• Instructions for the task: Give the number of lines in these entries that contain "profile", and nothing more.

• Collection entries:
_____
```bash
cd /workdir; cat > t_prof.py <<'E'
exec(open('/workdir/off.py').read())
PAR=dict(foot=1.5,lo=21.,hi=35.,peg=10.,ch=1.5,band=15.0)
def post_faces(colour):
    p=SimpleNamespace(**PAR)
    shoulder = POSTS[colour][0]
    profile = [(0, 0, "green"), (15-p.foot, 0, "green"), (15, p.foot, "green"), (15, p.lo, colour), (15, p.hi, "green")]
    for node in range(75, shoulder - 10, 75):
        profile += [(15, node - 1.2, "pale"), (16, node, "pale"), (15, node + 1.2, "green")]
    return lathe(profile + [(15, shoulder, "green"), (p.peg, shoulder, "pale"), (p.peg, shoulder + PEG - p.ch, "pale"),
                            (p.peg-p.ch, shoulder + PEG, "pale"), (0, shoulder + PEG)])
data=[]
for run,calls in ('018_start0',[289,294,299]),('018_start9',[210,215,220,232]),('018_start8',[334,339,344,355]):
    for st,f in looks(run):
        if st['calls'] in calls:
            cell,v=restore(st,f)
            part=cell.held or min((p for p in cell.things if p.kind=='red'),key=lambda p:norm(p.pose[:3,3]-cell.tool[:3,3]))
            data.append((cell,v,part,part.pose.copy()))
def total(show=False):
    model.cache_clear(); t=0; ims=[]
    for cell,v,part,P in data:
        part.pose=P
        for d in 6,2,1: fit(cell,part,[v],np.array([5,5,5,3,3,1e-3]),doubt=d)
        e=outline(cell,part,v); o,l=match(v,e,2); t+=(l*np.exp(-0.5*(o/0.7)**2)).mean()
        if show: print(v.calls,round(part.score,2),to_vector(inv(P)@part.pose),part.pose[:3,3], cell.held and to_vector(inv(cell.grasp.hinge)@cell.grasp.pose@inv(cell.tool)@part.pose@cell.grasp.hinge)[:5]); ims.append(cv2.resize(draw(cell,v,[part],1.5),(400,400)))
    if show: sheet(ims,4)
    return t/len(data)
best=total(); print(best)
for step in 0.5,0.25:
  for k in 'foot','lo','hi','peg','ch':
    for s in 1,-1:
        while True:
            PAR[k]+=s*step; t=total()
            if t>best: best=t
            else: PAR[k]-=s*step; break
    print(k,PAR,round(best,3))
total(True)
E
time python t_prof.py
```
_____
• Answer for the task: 3